Introduction
A huge amount of time, effort and resources are invested in training clinicians to deliver the most effective available therapies to patients with a range of mental health difficulties. Supervision can assist in the development and maintenance of all of these skills. Strong clinical research has been used to support and extend those therapies, allowing us to work more effectively and with wider groups of people, while also telling us where further improvement is essential.
And yet we see therapists who do not engage with the evidence, do not undertake the training, and do not consider their clinical outcomes. Worse, we see clinicians who let all those skills slip away. Clinicians who prioritise their individual (and sometimes idiosyncratic) clinical judgement, even where evidence-based methods are much more effective for their patients.
Why do we see this pattern of therapist drift? And what can we do about it?
The event will be equivalent to 2 hrs of CPD.
Content
The session will be focused on detailing therapist drift, understanding why we drift, and considering strategies for reducing drift. Critically (because no therapy is perfect), it will consider how we can be strategic about improving our therapies - building a better evidence base and set of therapy options into the future.

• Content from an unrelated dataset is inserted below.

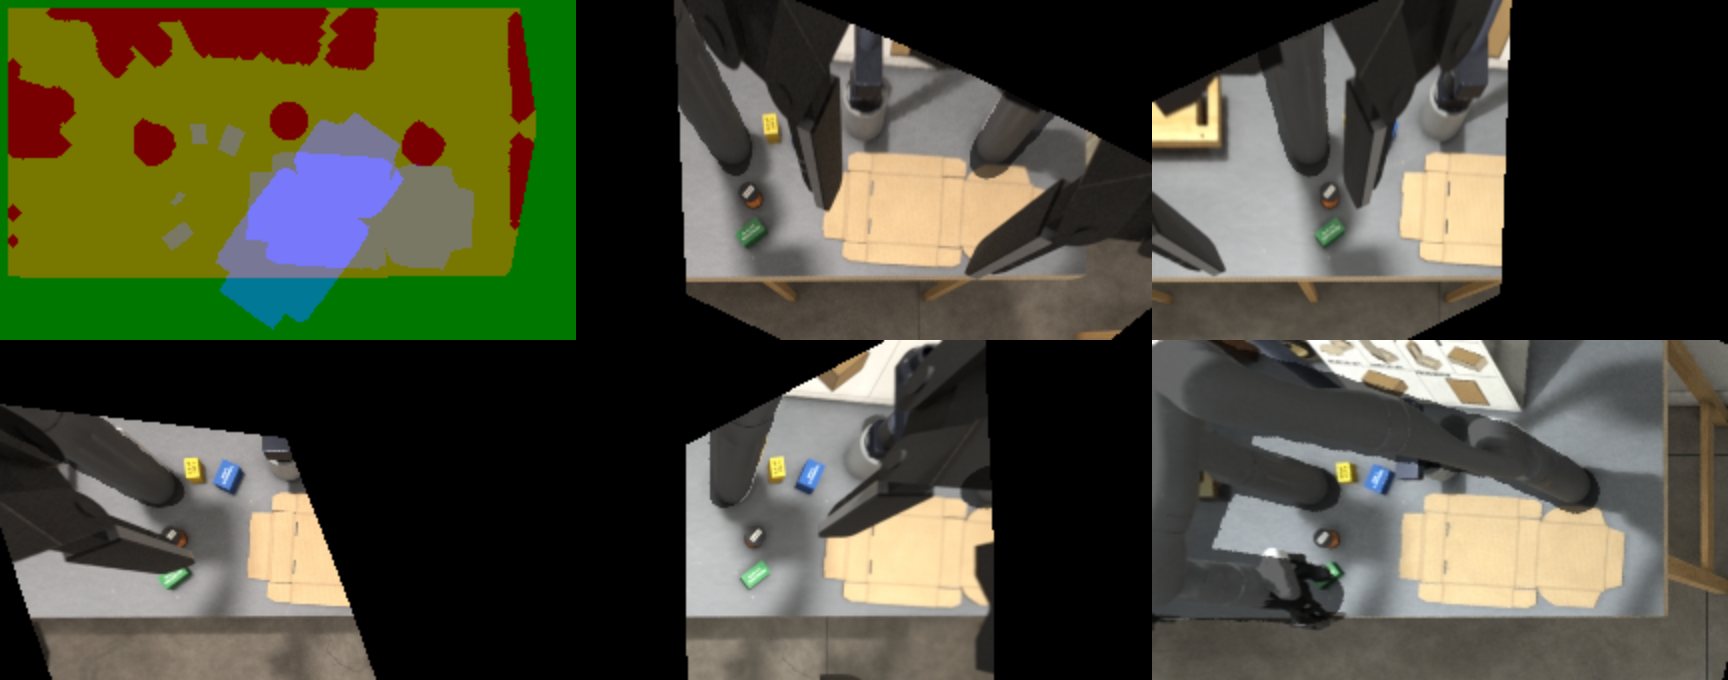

Reasons for therapist drift will be reviewed with attendees, including our lack of up-to-date knowledge, our personalities, our beliefs, and our own anxiety. All of these will affect whether we are a ‘romantic’ or an ‘empiricist’ when it comes to how we deliver therapy, and hence will affect clinical outcomes. We might even talk about how everyone would love to just jump into a helicopter and fly it, rather than taking all those tedious lessons. And we will definitely be discussing Christmas tree decorations.
We will address examples of drift that attendees have experienced in their own practice, or that they have seen, and use them to understand why drift happens.
Looking to the future, we will consider how we can stop drifting in our clinical work. Finally, we will explore how we could all be weird clinicians, coming up with new ways of working that advance the field, by being systematic in our clinical work and making it into great clinical research.
Learning Objectives
1. Identify the value of evidence-based approaches to treatment over judgement-based approaches.
2. Identify our own patterns of therapist drift.
3. Consider how we deliver and use supervision.
4. Plan to be more strategic in developing our therapies where existing approaches are not enough.
Training Modalities
Didactic content, case examples from the attendees, Q&A.
Key References
Lilienfeld, S. O., Ritschel, L. A., Lynn, S. J., Cautin, R. L., & Latzman, R. D. (2013). Why many clinical psychologists are resistant to evidence-based practice: root causes and constructive remedies. Clinical Psychology Review, 33(7), 883–900. https://doi.org/10.1016/j.cpr.2012.09.008
Meehl, P. E. (1954). Clinical versus statistical prediction: A theoretical analysis and a review of the evidence. University of Minnesota Press. https://doi.org/10.1037/11281-000
Speers, A. J. H., Bhullar, N., Cosh, S., & Wootton, B. M. (2022). Correlates of therapist drift in psychological practice: A systematic review of therapist characteristics. Clinical Psychology Review, 93, 102132. https://doi.org/10.1016/j.cpr.2022.102132
Waller G. (2009). Evidence-based treatment and therapist drift. Behaviour Research and Therapy, 47(2), 119–127. https://doi.org/10.1016/j.brat.2008.10.018
Waller, G., & Turner, H. (2016). Therapist drift redux: Why well-meaning clinicians fail to deliver evidence-based therapy, and how to get back on track. Behaviour Research and Therapy, 77, 129–137. https://doi.org/10.1016/j.brat.2015.12.005
About the presenter
Glenn Waller is a Professor of Clinical Psychology. His clinical and academic specialisms are evidence-based CBT for eating disorders, and why clinicians drift from effective treatment. He has published over 350 peer-reviewed papers, 20 book chapters and five books in the field. He regularly presents workshops at national and international meetings. He is past president of the international Academy for Eating Disorders and of the Eating Disorders Research Society. He was a member of the NICE Eating Disorders Guideline Development Group, responsible for the 2017 update to the eating disorders guideline.
Who should attend
Suitable for any clinician who is delivering psychological therapies, regardless of profession, age of patient group, etc. If you have been practicing for years (well, more than one year) and you think that you do not need to reflect on this material, you will probably benefit more than most.